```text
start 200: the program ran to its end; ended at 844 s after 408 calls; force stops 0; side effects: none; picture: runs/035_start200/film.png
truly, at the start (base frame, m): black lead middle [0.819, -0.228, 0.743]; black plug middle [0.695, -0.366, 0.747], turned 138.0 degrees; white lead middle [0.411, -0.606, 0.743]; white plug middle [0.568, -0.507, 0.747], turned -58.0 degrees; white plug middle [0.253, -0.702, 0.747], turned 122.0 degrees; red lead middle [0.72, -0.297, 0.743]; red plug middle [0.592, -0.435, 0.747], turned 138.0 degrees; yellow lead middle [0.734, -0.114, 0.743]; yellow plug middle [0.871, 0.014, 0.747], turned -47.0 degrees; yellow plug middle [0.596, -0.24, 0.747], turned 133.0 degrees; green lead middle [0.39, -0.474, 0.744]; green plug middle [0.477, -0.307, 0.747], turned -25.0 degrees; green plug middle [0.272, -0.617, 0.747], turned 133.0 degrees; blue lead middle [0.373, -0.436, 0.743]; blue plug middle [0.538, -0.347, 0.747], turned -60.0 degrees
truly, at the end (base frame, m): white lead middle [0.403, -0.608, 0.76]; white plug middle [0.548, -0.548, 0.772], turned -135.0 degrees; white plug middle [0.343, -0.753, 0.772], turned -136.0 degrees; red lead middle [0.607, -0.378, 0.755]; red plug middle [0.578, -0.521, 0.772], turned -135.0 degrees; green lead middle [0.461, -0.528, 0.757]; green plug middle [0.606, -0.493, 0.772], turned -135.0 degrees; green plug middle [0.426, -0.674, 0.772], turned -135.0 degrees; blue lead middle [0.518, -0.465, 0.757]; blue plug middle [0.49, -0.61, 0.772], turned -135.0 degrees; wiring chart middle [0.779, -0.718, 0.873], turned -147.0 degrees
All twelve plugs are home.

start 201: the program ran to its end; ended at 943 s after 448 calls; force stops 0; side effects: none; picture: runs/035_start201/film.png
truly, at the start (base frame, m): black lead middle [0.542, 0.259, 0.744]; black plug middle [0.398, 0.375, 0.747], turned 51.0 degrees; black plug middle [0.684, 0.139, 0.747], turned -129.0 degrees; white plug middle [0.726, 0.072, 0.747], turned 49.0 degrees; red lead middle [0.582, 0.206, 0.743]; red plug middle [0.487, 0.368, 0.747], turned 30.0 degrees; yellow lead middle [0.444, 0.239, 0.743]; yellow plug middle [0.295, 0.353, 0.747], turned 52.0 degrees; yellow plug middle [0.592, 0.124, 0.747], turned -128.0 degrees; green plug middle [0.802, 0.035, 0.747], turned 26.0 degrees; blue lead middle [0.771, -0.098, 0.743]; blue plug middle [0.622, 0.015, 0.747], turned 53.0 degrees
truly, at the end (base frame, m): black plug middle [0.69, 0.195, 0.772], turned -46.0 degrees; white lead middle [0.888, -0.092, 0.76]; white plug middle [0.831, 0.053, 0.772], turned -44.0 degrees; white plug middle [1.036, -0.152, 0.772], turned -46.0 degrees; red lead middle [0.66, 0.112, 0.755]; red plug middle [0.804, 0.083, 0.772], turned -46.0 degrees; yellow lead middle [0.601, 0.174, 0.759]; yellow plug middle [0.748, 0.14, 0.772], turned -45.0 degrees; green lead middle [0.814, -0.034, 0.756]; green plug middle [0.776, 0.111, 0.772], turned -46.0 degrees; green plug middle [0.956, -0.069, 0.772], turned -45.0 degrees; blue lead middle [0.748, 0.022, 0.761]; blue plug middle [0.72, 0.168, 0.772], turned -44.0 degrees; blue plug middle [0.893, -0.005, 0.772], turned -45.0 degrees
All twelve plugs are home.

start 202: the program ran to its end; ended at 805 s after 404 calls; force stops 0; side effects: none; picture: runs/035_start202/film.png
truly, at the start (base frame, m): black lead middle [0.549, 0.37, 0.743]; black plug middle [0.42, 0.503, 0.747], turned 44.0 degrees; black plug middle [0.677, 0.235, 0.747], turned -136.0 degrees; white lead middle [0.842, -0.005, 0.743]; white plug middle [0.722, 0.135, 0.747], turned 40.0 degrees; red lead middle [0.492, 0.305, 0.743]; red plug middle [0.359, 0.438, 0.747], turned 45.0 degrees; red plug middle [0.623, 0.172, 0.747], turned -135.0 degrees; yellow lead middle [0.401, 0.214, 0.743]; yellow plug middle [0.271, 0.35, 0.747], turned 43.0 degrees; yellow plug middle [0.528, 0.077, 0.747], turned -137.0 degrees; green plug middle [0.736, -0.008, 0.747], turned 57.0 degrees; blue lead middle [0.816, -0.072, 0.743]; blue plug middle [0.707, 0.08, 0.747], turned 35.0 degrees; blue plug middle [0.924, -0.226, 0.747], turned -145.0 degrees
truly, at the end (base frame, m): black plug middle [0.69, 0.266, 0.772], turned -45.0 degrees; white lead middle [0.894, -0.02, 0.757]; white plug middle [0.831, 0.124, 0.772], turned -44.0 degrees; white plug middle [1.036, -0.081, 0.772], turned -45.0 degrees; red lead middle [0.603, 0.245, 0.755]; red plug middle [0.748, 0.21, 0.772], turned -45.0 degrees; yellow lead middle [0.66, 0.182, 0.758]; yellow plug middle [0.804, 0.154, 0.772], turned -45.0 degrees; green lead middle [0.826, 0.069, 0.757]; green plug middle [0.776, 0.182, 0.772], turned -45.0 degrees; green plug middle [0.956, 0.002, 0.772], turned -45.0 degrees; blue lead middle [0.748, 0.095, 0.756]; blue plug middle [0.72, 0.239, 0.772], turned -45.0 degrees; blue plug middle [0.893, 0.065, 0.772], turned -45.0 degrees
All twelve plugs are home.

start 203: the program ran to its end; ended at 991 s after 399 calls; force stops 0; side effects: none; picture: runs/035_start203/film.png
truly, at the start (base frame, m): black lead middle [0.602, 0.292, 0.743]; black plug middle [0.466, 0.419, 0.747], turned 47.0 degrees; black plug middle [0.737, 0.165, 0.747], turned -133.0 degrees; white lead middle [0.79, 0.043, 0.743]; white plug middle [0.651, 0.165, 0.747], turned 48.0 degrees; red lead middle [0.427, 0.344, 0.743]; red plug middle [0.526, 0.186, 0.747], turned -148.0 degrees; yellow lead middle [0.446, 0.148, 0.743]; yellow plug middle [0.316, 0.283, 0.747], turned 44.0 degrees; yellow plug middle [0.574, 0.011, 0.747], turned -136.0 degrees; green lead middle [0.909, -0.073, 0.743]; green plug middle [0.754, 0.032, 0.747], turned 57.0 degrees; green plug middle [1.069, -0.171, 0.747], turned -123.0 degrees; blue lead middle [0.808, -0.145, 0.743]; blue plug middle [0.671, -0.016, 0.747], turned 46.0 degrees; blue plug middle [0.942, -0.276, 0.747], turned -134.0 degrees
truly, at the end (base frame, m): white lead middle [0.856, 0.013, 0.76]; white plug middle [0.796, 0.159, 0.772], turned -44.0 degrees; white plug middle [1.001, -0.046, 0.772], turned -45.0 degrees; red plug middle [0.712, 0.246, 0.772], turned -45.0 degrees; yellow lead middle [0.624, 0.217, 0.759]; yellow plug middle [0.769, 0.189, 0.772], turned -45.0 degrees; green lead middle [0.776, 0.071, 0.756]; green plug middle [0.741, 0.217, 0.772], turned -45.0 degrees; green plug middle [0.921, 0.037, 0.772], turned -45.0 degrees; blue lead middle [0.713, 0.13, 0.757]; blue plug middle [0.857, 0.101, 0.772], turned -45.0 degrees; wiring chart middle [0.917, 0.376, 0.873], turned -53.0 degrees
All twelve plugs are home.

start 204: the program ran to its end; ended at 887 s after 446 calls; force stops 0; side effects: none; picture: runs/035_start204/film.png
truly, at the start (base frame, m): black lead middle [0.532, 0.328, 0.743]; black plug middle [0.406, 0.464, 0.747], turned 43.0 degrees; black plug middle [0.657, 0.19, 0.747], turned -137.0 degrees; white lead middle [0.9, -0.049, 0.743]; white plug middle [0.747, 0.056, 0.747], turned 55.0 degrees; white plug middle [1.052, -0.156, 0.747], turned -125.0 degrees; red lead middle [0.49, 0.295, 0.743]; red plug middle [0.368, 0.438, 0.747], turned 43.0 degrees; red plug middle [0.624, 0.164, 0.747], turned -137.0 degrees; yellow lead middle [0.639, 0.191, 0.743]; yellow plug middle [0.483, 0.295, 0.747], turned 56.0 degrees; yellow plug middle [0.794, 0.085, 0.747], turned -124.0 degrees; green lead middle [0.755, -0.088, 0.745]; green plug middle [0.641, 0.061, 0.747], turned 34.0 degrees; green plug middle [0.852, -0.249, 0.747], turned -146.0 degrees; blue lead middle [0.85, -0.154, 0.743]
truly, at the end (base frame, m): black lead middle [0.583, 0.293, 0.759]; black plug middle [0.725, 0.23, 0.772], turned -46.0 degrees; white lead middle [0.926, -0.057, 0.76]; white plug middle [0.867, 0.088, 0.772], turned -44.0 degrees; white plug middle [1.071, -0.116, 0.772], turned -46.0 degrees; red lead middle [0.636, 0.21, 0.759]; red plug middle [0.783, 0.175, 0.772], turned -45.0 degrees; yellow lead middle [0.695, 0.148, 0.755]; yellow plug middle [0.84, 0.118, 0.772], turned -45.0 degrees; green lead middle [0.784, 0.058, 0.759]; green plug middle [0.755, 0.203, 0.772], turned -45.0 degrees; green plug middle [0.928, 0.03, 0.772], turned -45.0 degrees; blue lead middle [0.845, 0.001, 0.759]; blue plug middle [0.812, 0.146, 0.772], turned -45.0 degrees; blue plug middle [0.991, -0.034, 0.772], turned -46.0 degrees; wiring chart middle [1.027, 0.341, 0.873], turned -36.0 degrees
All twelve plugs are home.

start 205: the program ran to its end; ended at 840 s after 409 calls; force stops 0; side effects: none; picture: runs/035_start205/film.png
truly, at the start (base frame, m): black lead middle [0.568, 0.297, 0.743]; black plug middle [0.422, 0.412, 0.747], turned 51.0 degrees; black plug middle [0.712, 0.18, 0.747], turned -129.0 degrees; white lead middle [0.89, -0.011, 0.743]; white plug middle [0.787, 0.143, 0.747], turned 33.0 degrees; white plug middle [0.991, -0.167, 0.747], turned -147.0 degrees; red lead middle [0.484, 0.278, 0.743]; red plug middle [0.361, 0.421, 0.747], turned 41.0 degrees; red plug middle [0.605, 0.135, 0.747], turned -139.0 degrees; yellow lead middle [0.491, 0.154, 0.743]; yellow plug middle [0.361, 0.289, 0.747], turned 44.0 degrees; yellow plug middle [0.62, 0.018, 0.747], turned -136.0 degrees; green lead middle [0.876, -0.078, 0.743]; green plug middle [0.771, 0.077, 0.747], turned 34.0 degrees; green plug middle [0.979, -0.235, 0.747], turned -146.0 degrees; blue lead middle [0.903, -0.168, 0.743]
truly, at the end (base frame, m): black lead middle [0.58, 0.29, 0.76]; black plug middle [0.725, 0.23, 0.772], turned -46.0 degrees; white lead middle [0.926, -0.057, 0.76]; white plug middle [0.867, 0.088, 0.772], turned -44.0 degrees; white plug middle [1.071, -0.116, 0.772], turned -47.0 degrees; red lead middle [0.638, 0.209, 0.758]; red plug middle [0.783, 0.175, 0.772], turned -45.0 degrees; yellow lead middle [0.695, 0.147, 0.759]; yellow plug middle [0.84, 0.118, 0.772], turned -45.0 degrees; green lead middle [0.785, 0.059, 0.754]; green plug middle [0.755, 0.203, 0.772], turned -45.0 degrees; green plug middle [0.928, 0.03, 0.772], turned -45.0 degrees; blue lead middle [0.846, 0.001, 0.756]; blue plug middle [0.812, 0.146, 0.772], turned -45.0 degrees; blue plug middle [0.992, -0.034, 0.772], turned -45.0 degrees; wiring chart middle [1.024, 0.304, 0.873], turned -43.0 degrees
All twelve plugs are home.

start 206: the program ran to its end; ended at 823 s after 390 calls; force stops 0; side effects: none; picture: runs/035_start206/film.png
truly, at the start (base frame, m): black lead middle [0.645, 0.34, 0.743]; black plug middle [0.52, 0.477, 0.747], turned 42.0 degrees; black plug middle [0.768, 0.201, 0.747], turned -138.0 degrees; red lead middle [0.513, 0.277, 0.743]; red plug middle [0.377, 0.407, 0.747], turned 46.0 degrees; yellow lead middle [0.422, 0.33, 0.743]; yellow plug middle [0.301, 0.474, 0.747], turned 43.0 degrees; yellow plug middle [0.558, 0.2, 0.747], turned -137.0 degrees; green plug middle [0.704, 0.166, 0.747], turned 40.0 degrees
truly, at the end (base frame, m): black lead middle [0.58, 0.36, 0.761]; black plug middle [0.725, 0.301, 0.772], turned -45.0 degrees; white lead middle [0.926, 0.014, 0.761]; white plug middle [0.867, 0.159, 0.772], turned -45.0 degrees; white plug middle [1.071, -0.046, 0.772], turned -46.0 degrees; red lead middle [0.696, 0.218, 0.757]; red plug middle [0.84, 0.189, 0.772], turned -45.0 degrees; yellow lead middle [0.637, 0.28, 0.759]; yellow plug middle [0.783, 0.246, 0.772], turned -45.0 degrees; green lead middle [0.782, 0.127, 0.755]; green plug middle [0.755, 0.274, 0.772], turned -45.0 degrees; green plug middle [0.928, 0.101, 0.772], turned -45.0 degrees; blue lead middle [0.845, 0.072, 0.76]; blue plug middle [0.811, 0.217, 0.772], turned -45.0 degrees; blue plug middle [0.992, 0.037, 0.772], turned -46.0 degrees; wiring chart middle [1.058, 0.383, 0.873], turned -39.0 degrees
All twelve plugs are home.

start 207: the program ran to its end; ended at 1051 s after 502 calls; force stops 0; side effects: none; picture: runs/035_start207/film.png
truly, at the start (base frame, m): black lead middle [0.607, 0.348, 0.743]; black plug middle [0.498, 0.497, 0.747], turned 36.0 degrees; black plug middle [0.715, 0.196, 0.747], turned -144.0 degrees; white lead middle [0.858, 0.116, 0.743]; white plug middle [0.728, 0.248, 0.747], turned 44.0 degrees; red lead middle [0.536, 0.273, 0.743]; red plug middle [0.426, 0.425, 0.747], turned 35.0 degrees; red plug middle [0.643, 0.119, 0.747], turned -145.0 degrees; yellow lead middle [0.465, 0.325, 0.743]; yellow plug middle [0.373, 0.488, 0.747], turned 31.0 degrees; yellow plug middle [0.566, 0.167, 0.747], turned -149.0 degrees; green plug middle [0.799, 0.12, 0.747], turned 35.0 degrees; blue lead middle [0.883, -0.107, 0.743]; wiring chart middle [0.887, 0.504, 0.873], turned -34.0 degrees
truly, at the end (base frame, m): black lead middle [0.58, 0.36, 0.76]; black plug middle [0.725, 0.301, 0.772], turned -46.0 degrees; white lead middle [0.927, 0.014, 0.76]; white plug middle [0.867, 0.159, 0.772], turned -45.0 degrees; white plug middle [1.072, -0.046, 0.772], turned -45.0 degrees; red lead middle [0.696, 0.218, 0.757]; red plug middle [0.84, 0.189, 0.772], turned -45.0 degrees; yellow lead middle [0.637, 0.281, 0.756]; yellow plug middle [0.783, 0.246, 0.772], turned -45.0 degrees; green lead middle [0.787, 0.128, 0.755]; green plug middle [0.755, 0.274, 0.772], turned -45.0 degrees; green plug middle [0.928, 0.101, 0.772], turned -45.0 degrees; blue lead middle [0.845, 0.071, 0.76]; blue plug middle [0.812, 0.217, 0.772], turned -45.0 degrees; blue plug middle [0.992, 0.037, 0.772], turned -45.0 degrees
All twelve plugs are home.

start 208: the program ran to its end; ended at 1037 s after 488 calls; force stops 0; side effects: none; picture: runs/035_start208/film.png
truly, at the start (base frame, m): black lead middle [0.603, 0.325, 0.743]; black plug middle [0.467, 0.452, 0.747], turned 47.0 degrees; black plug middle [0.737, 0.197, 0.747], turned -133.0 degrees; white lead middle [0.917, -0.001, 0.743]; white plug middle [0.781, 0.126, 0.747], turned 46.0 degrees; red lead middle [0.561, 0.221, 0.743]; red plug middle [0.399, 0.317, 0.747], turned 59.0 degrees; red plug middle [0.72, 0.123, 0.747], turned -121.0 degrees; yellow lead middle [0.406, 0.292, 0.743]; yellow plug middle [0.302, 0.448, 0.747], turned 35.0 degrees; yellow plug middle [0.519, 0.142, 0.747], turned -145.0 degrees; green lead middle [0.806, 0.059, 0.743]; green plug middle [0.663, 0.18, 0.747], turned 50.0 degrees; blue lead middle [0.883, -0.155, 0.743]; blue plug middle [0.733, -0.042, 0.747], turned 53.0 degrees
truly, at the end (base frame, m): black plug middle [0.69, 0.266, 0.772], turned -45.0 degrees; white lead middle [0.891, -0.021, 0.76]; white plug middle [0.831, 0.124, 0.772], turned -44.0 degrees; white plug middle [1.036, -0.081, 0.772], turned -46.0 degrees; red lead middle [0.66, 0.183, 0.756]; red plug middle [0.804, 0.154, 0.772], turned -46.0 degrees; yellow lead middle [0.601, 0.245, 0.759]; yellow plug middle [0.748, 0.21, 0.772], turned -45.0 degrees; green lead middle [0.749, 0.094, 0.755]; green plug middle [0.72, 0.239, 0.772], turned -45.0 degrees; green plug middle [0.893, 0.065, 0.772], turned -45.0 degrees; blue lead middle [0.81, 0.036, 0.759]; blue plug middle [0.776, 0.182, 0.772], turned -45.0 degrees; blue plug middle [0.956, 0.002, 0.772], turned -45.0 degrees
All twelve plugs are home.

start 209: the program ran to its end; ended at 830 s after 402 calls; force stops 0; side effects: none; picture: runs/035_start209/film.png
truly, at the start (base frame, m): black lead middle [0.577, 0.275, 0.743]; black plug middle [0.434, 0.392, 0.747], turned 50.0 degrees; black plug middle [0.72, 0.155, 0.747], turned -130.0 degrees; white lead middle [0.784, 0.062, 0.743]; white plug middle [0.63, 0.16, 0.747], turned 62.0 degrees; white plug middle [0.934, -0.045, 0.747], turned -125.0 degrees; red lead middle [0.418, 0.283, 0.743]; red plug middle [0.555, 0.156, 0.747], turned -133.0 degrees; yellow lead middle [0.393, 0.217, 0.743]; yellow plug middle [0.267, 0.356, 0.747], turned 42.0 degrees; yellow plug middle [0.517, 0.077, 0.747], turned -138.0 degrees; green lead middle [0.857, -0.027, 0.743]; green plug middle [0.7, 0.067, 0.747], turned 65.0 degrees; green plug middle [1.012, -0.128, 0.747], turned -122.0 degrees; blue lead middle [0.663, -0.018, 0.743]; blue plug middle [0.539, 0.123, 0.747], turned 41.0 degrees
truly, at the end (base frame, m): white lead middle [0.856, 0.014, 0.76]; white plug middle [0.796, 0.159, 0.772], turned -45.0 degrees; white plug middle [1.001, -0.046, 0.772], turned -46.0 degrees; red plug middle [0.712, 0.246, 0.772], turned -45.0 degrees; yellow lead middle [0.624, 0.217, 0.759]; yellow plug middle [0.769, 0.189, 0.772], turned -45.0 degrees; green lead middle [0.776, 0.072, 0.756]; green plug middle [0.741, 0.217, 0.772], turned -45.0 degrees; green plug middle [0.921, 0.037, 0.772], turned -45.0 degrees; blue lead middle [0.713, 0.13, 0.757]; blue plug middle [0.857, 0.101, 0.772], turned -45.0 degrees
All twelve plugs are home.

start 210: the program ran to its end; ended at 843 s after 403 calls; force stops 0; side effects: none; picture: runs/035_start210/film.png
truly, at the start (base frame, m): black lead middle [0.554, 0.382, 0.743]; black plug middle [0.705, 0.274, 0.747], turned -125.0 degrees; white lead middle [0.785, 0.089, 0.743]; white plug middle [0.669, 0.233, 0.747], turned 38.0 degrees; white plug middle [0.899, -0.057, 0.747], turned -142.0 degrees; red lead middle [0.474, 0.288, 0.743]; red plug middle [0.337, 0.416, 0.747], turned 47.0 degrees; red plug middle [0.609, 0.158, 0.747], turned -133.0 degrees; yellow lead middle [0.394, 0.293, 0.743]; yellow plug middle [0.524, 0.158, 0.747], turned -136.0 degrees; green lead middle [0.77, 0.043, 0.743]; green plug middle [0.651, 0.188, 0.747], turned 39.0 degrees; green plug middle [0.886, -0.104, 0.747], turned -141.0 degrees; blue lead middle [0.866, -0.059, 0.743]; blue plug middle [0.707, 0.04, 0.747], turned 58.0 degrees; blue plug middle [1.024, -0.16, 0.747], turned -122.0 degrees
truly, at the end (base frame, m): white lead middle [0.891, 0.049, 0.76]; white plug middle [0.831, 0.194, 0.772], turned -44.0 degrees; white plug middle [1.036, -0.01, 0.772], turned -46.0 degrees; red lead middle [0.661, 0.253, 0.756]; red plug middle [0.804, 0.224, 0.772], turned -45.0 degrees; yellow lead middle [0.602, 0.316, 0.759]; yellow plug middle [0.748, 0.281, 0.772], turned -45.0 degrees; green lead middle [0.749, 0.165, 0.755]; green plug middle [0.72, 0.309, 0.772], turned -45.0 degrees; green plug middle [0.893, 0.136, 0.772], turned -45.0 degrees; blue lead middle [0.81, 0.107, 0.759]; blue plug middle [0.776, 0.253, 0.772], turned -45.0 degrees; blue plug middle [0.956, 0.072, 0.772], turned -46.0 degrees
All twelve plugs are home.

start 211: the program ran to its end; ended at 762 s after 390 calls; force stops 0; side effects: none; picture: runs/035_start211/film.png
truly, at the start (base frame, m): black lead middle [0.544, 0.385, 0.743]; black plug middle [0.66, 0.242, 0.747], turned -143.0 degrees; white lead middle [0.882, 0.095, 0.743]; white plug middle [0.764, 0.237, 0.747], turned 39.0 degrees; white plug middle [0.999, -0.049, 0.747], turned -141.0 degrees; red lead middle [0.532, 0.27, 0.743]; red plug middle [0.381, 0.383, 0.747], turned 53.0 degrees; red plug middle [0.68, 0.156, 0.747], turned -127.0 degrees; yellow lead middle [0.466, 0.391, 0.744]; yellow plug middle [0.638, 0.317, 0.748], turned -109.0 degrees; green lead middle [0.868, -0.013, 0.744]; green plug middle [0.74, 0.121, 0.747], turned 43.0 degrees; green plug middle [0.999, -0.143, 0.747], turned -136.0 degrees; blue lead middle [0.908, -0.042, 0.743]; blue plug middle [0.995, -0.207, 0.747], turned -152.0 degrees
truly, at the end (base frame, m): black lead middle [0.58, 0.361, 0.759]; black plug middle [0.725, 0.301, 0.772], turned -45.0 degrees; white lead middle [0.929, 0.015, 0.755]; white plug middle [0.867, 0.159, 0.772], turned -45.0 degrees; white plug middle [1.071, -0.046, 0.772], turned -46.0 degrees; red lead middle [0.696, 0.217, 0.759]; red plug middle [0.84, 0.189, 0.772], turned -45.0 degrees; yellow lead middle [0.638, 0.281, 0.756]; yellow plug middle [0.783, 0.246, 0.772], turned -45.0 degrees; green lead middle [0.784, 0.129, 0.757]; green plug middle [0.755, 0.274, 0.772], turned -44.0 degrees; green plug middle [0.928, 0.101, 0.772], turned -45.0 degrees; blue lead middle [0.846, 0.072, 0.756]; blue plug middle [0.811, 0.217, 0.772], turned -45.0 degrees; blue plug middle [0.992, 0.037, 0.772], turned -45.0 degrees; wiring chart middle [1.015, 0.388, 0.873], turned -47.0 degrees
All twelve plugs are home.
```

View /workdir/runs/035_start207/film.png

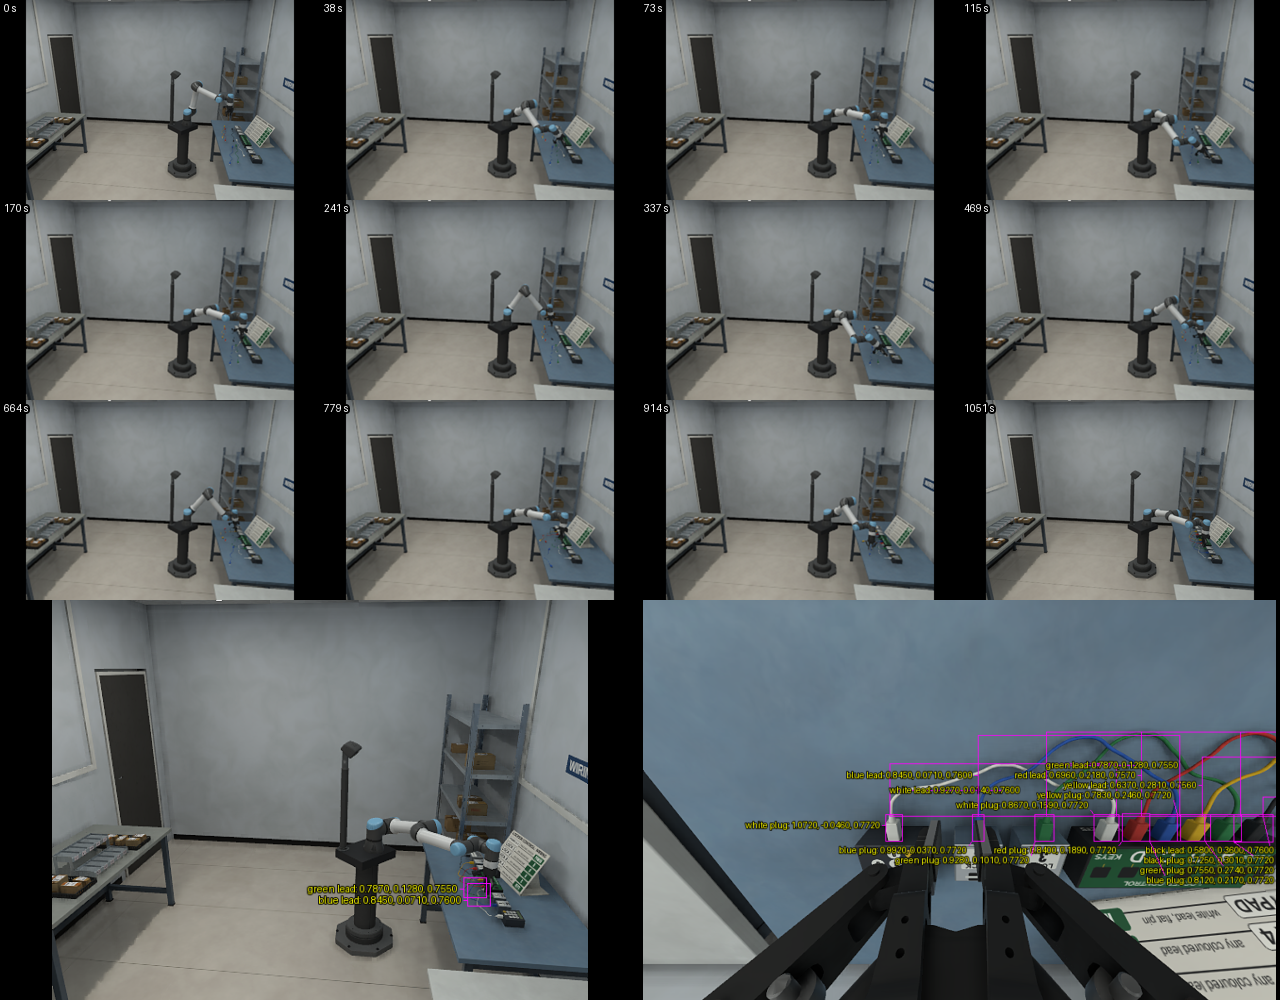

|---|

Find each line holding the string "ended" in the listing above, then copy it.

start 200: the program ran to its end; ended at 844 s after 408 calls; force stops 0; side effects: none; picture: runs/035_start200/film.png
start 201: the program ran to its end; ended at 943 s after 448 calls; force stops 0; side effects: none; picture: runs/035_start201/film.png
start 202: the program ran to its end; ended at 805 s after 404 calls; force stops 0; side effects: none; picture: runs/035_start202/film.png
start 203: the program ran to its end; ended at 991 s after 399 calls; force stops 0; side effects: none; picture: runs/035_start203/film.png
start 204: the program ran to its end; ended at 887 s after 446 calls; force stops 0; side effects: none; picture: runs/035_start204/film.png
start 205: the program ran to its end; ended at 840 s after 409 calls; force stops 0; side effects: none; picture: runs/035_start205/film.png
start 206: the program ran to its end; ended at 823 s after 390 calls; force stops 0; side effects: none; picture: runs/035_start206/film.png
start 207: the program ran to its end; ended at 1051 s after 502 calls; force stops 0; side effects: none; picture: runs/035_start207/film.png
start 208: the program ran to its end; ended at 1037 s after 488 calls; force stops 0; side effects: none; picture: runs/035_start208/film.png
start 209: the program ran to its end; ended at 830 s after 402 calls; force stops 0; side effects: none; picture: runs/035_start209/film.png
start 210: the program ran to its end; ended at 843 s after 403 calls; force stops 0; side effects: none; picture: runs/035_start210/film.png
start 211: the program ran to its end; ended at 762 s after 390 calls; force stops 0; side effects: none; picture: runs/035_start211/film.png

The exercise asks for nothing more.